The National Stock Exchange was created as an antidote to the Bombay Stock Exchange (BSE). The latter was seen as a club of brokers who did not follow the basic norms and ethics of running a stock exchange. The brokers who ran BSE in the early and mid ‘90s did not even ban Harshad Mehta from trading in spite of his firm Fairgrowth being indicted for manipulation, fraud and embezzlement in the securities scam. The clout of Harshad Mehta and the clutch of brokers behind him was so strong that he continued to trade on his personal broking card as a member of the BSE. It took the energetic SEBI chief Dr D.R. Mehta and some sustained intrepid reporting, including by yours truly in The Hindu Business Line, to get Harshad Mehta banned from trading years after the ban.

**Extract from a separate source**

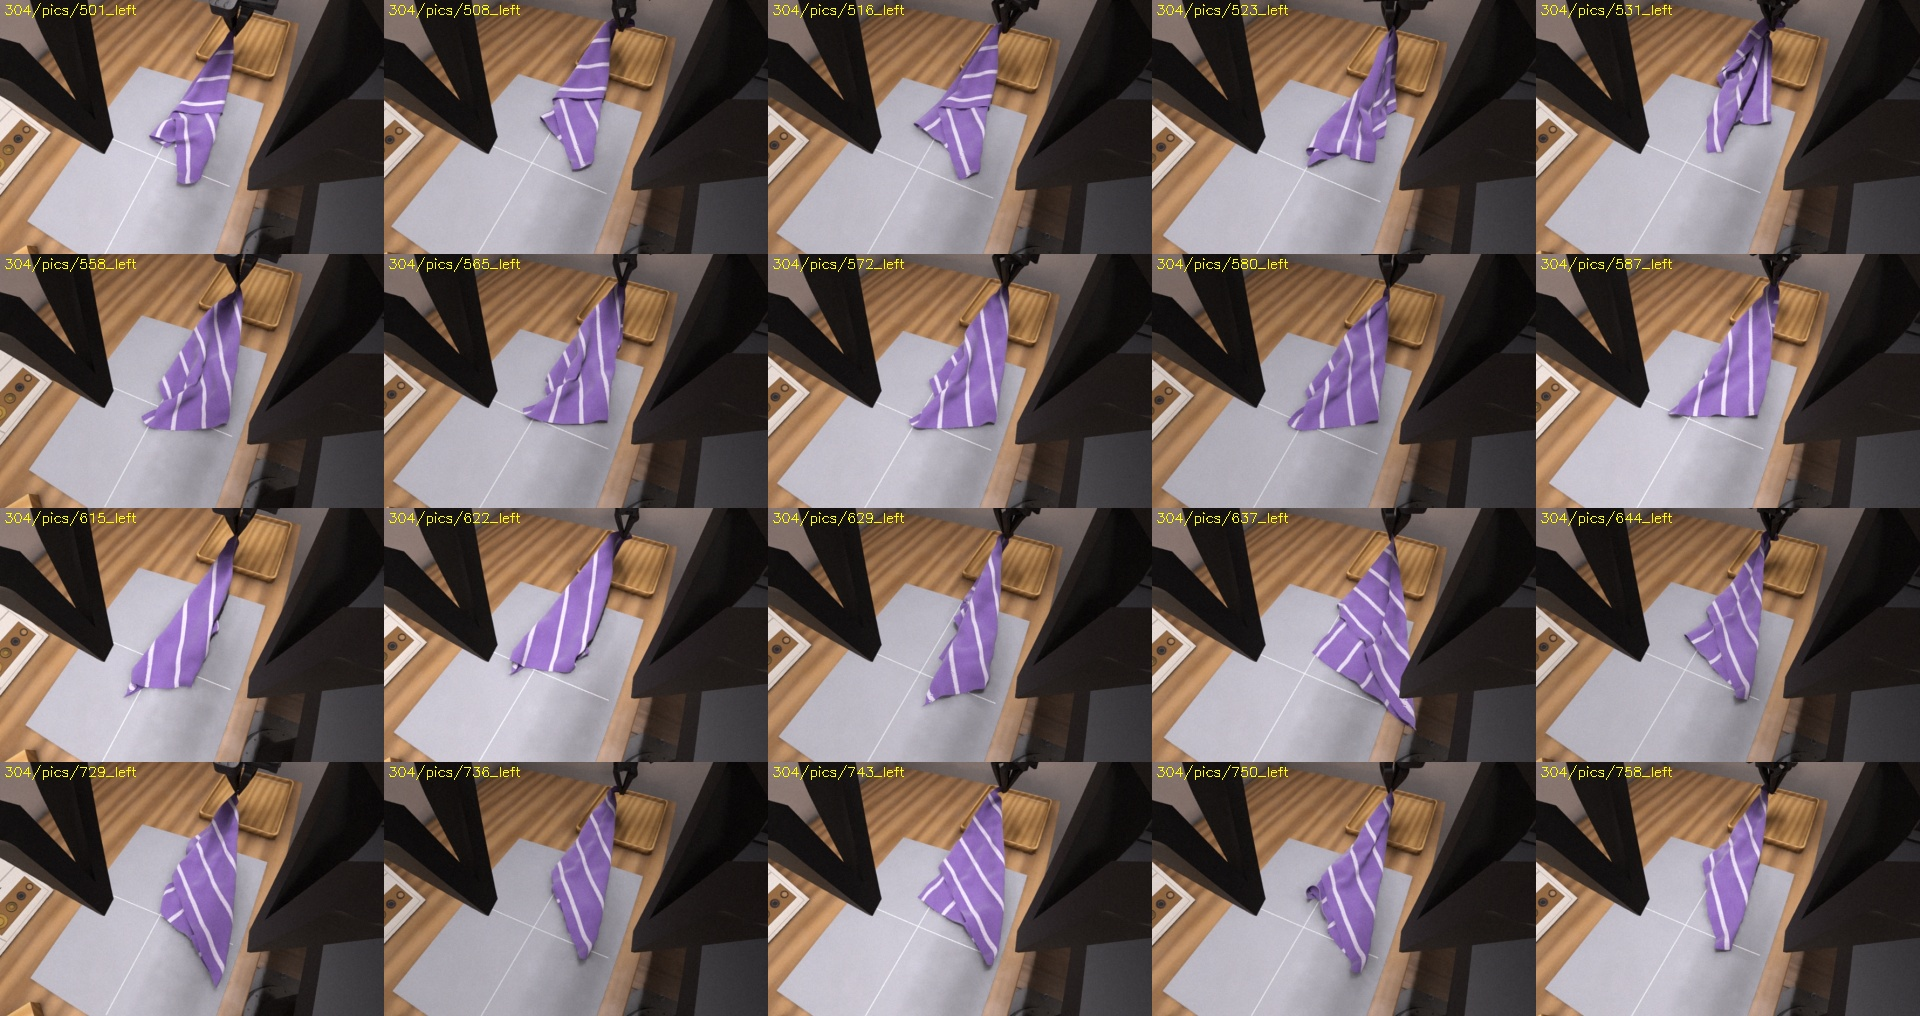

The government and policymakers of that time, including SEBI, had decided that the best way to clean up the BSE was to create a better-run exchange that would have the highest level of corporate governance. But the conduct of Chitra Ramkrishna, past CEO and MD, and other executives before her, during her time and after her, have belied the faith of the public, government and policymakers. Her collaborative shenanigans with some alleged high mountain guru as reported in the SEBI investigation report and the lack of action by the executives of National Stock Exchange in terms of mending a broken system shows that it’s not an individual but a systemic problem.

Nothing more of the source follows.